Categorization is important because once a concept is categorized it can take on characteristics and features from being a member of a category (Chi & Brem, 2009 in Santrock, 2011). For example, students can infer that milk is a mixture even if they have never been told that fact as long as they know that Colloid are mixture and a milk is a colloid.

Knowing that  milk is a type of colloid lets students infer that milk assumes the characteristics of colloid (that they are mixture). A concept map is a visual presentation of a concept’s connections and hierarchical organization (Santrock, 2011). Getting students to create a map of a concept’s features or characteristics can help them to learn the concept (Amadieu & others, 2009 in Santrock 2011). The concept map also might embed the concept in a super ordinate category and include examples and no examples of the concept (Ritchart, Turner, and Hadar, 2009 in Santrock 2011). The visual aspects of the concept use imagery in memories.

4.      Hypothesis Testing

The objective of Hypothesis testing is to determine what a concept is and is not. Hypotheses are specific assumptions and predictions that can be tested to determine their accuracy.
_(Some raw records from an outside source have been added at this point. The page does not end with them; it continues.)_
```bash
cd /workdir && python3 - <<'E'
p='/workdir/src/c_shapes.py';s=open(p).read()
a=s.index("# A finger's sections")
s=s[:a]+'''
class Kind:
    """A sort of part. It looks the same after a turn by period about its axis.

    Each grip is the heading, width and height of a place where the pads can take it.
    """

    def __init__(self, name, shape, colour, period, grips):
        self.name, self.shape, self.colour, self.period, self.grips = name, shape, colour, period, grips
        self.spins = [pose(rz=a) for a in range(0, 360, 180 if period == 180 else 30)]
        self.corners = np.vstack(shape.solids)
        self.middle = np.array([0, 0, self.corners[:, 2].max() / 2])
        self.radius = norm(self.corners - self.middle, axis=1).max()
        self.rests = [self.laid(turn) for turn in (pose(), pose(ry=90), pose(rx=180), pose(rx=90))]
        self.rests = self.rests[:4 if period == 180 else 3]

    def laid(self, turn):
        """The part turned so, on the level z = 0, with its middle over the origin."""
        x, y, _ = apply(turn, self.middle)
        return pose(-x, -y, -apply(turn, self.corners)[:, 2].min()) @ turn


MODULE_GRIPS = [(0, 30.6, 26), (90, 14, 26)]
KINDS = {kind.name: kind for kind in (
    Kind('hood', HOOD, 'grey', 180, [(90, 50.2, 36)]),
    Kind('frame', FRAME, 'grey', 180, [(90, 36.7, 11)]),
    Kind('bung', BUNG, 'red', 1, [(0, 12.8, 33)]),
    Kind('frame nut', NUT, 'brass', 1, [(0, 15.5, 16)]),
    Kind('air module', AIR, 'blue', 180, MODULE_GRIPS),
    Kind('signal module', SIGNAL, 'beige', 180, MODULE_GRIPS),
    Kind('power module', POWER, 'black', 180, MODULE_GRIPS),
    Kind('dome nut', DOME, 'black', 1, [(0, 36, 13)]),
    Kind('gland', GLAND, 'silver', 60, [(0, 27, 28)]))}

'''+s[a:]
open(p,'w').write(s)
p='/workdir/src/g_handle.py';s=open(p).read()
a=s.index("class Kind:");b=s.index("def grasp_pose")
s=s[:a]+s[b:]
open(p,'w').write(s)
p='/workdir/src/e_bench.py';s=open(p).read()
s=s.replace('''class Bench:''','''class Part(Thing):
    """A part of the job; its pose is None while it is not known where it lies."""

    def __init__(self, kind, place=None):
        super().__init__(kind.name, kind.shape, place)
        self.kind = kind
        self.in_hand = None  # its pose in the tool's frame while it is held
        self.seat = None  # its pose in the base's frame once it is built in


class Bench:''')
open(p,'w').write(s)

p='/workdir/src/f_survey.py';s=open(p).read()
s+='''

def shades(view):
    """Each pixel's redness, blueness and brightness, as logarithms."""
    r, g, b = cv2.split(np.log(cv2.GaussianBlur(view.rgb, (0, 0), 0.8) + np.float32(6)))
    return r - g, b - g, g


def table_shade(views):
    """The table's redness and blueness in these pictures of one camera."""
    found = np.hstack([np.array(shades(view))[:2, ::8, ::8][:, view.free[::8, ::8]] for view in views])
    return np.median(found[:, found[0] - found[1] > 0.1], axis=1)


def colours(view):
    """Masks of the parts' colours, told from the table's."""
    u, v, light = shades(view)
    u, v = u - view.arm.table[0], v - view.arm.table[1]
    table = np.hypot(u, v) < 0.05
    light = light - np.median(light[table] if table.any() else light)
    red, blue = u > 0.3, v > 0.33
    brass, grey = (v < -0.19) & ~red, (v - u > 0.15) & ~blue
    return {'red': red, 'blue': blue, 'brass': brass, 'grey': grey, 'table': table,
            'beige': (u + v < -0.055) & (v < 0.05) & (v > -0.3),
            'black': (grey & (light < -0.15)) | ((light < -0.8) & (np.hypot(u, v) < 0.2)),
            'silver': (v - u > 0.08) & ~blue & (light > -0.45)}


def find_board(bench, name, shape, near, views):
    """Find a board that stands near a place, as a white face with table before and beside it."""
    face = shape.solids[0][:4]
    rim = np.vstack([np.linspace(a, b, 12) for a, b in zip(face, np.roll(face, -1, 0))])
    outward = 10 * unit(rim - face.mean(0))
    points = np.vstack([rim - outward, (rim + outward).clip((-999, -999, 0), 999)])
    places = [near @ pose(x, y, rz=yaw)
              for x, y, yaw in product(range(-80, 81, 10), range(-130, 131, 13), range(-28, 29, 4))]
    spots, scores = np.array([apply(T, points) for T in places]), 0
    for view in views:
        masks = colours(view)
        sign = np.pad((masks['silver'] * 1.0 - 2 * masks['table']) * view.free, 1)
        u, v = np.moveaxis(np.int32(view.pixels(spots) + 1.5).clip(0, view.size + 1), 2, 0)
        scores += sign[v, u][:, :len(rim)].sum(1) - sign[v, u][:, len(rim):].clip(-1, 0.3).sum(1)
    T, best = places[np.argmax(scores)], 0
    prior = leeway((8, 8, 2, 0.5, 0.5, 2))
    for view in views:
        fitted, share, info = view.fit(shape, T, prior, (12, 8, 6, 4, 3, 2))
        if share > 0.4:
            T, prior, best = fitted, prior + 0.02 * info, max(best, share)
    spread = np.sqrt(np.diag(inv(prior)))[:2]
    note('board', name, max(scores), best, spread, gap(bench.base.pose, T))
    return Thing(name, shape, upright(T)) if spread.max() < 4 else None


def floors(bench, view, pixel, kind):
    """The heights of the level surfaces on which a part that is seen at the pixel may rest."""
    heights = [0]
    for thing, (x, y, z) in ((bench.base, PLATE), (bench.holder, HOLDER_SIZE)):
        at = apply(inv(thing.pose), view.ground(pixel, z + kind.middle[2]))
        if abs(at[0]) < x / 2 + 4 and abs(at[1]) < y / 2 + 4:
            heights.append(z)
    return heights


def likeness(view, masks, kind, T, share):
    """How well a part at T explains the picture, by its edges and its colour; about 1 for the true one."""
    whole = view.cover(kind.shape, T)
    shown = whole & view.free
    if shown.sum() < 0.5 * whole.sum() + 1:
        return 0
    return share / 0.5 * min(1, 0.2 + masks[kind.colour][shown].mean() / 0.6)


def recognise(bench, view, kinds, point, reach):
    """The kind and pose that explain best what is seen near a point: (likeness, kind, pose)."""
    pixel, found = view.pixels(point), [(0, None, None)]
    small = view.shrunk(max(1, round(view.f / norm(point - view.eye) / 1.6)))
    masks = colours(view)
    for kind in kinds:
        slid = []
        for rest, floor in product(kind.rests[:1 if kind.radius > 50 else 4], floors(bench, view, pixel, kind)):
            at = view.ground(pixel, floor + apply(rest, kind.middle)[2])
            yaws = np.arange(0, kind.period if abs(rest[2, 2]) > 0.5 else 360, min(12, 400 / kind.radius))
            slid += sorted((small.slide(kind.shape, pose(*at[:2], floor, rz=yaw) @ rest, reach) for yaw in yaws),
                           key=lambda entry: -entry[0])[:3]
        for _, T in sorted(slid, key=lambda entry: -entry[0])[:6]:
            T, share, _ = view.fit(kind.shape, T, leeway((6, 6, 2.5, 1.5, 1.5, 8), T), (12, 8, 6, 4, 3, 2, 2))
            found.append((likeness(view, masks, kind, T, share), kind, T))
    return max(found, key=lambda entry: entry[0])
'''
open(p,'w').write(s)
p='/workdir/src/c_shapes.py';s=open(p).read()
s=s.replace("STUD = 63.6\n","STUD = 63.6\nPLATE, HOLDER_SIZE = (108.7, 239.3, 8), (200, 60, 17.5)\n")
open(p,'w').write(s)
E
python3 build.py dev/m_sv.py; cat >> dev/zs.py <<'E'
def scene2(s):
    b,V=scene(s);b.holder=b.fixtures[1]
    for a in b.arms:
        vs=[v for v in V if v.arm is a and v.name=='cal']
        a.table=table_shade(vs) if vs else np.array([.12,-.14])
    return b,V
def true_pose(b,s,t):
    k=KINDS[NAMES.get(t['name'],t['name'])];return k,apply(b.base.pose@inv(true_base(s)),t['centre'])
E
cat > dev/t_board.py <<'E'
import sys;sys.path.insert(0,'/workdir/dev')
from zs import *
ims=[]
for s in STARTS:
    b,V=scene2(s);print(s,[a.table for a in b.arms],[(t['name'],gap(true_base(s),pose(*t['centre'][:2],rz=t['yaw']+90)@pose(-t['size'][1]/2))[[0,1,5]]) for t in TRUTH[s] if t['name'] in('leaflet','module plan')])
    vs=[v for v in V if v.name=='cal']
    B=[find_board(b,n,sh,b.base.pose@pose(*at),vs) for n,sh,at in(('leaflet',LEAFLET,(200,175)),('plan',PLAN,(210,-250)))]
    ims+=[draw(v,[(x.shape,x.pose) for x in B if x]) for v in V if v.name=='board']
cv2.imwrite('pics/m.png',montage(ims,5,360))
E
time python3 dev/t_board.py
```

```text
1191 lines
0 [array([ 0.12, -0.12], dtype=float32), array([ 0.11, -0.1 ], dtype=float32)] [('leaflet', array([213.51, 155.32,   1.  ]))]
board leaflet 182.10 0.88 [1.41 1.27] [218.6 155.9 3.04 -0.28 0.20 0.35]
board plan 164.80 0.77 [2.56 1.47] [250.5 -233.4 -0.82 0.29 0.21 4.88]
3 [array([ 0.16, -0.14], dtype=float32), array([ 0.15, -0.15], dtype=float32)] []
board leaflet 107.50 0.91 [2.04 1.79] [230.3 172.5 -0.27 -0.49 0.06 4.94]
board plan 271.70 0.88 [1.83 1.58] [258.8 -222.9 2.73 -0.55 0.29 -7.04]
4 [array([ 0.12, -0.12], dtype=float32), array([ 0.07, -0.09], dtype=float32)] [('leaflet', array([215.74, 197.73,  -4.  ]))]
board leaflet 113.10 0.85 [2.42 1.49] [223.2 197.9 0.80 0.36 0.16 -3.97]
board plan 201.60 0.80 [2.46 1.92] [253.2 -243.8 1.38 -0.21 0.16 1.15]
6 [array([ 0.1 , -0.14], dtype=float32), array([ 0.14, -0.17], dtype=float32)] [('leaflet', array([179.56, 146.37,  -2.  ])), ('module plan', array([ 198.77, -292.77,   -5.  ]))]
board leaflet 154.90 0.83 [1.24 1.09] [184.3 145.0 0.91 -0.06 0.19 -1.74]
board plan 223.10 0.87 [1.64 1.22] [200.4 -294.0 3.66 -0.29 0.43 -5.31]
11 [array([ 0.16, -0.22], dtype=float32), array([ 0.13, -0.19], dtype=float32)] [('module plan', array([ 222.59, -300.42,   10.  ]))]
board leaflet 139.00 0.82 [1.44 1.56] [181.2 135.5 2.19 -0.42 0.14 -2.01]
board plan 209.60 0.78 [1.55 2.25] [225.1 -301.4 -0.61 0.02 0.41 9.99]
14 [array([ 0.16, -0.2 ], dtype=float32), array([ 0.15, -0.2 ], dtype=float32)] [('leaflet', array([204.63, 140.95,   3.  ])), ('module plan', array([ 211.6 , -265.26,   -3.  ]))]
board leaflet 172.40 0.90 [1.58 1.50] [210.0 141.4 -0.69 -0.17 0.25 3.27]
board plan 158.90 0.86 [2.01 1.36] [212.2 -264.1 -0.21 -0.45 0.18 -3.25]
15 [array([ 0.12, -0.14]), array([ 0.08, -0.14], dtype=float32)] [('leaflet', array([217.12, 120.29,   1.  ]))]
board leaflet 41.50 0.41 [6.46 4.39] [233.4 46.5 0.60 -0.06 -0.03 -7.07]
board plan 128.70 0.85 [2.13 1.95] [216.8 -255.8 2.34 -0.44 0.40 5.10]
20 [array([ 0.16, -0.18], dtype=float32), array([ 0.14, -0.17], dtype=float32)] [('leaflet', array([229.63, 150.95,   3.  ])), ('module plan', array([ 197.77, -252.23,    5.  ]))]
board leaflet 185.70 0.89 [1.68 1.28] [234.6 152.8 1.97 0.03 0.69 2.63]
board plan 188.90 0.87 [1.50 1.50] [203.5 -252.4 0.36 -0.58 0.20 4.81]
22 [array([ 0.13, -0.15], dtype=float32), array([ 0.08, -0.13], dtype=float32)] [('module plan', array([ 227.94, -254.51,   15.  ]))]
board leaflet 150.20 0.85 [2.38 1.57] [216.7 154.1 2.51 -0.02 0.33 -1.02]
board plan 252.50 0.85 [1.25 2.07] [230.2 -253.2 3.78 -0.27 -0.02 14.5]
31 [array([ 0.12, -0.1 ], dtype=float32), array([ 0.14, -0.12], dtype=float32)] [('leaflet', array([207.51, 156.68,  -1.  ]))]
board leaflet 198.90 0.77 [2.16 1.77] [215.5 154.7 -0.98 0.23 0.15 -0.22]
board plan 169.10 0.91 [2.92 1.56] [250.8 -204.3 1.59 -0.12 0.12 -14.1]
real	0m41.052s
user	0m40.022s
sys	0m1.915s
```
One way to develop a hypothesis is to come up with a rule about why some objects fall within a concept and others do not.

The example of practice hypotheses test for student are

a.       Present students with the picture of geometric forms shown in picture bellow

b.      Then silently select the concept of one of those geometric forms (such as “circle” or “green circle”)

c.        Ask them to develop hypotheses about the concept you have selected. They can zero in on your concept by asking you questions related to the geometric forms and eliminating non examples.

d.      You might also let the students take turns selecting a concept and answering questions from the other students.

e.       Work with your students on developing the most efficient strategies for identifying the correct concept.

5.      Prototype Matching

 In prototype matching, individuals decide whether an item is a member of a category by comparing it with the most typical item(s) of the category (Rosch, 1973 in Santrock 2011). The more similar the item is to the prototype, the more likely it is that the individual will say the item belongs to the category; the less similar, the more likely the person will judge that it doesn’t belong in the category.

For example, a student’s concept of a football player might include being big and muscular like an offensive lineman. But some football players, such as many field goal kickers, are not so big and muscular. However, an offensive lineman is a more prototypical example of a football player than a field goal kicker. When students consider whether someone belongs in the category “football player,” they are more likely to think of someone who looks like an offensive lineman than to think of someone who looks like a field goal kicker.